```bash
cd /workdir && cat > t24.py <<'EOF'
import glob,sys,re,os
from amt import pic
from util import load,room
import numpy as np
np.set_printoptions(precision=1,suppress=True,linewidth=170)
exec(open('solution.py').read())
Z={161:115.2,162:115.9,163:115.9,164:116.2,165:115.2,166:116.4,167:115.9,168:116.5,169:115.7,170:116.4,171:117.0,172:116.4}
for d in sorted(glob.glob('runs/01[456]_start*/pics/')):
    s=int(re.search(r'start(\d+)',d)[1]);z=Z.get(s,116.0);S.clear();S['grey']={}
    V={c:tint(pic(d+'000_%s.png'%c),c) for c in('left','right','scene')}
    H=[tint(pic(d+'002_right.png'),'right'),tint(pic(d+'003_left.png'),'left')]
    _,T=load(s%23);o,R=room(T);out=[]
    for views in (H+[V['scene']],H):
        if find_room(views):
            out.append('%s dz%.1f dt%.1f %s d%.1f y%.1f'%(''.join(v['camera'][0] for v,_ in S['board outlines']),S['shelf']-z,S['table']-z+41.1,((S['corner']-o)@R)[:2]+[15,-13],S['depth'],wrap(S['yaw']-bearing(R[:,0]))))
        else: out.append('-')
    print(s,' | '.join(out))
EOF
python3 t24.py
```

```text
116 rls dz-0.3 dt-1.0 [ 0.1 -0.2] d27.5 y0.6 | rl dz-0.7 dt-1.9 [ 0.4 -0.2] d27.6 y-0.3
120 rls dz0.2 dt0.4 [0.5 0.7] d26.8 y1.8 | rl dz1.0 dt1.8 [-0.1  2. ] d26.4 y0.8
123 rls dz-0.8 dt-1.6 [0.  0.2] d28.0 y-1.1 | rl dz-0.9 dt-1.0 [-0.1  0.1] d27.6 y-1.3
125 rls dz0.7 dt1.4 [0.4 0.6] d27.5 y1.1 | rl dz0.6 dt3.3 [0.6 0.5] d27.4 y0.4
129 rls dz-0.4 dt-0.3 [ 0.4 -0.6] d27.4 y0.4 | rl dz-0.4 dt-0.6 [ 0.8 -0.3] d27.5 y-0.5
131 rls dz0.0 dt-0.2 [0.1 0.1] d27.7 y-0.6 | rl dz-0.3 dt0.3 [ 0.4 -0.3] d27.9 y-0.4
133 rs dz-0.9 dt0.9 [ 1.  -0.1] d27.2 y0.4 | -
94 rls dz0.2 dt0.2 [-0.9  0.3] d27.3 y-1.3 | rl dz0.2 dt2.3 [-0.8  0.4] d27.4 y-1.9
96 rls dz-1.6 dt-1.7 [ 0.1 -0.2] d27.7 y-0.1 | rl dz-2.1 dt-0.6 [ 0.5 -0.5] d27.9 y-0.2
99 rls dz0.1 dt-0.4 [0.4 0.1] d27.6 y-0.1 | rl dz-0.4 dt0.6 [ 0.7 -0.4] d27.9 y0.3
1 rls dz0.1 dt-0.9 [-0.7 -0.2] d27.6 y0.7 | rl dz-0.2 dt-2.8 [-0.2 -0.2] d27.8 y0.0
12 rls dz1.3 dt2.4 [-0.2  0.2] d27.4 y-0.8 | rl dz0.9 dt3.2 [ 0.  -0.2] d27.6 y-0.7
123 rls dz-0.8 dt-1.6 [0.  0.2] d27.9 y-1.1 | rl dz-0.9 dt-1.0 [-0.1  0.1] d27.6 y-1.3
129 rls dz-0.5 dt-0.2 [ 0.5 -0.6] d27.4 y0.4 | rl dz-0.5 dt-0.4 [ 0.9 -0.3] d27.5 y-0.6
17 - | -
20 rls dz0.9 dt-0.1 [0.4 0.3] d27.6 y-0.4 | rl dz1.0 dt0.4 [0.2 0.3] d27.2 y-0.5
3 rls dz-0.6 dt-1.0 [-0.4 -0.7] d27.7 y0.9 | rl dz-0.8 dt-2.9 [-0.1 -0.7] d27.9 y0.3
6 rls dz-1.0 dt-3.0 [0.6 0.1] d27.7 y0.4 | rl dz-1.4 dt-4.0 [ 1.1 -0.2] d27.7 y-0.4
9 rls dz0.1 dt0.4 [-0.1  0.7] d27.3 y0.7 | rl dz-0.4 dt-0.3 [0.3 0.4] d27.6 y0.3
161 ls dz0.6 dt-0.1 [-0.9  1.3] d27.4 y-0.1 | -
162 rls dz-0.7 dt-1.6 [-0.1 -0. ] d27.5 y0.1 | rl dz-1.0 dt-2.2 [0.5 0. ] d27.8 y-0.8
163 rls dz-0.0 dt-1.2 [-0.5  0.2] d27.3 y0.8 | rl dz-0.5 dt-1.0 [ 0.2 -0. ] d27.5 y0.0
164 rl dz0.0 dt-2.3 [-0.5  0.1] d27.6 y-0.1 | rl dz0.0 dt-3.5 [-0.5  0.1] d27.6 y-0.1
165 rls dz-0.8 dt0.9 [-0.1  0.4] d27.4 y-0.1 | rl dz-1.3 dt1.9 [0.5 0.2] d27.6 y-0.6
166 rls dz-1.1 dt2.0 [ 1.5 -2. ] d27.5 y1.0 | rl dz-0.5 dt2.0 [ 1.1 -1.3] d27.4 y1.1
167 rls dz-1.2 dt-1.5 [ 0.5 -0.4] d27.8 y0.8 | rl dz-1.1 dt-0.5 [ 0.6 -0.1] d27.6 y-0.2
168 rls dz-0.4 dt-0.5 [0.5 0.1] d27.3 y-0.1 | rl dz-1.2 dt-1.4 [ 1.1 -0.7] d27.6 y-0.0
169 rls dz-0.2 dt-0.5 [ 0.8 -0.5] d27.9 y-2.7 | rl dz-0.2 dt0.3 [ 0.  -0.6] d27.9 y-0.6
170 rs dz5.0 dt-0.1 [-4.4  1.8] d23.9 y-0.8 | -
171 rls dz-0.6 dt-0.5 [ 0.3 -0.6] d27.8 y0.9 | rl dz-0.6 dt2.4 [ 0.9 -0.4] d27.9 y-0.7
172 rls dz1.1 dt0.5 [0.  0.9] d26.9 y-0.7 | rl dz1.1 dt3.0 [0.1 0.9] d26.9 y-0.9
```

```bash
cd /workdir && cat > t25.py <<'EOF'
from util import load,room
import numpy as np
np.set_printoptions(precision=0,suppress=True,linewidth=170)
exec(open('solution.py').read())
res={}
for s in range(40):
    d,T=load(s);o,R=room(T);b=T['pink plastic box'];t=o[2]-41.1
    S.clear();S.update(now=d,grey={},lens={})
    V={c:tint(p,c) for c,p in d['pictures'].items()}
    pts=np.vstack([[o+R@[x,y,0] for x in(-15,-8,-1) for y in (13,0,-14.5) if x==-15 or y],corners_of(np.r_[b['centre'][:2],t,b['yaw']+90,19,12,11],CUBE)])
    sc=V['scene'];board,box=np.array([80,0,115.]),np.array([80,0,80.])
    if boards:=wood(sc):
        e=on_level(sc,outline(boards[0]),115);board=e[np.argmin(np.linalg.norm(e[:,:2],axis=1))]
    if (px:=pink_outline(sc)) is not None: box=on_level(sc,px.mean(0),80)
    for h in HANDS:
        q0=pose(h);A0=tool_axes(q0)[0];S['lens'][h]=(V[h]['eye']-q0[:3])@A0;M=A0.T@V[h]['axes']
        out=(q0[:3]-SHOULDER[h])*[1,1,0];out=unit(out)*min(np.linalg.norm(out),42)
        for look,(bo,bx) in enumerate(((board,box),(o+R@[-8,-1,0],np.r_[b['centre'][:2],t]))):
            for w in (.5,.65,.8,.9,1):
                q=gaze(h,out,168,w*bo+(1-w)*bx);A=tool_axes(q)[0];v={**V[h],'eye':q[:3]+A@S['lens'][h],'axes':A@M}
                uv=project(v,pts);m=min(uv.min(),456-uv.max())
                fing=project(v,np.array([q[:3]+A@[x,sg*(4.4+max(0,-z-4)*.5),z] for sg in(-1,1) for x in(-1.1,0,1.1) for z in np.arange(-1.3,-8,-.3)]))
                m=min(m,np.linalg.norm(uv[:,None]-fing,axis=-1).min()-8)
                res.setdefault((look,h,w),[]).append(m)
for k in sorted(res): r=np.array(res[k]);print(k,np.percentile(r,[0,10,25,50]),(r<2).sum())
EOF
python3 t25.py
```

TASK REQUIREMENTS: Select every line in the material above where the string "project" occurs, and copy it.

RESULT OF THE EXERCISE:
                uv=project(v,pts);m=min(uv.min(),456-uv.max())
                fing=project(v,np.array([q[:3]+A@[x,sg*(4.4+max(0,-z-4)*.5),z] for sg in(-1,1) for x in(-1.1,0,1.1) for z in np.arange(-1.3,-8,-.3)]))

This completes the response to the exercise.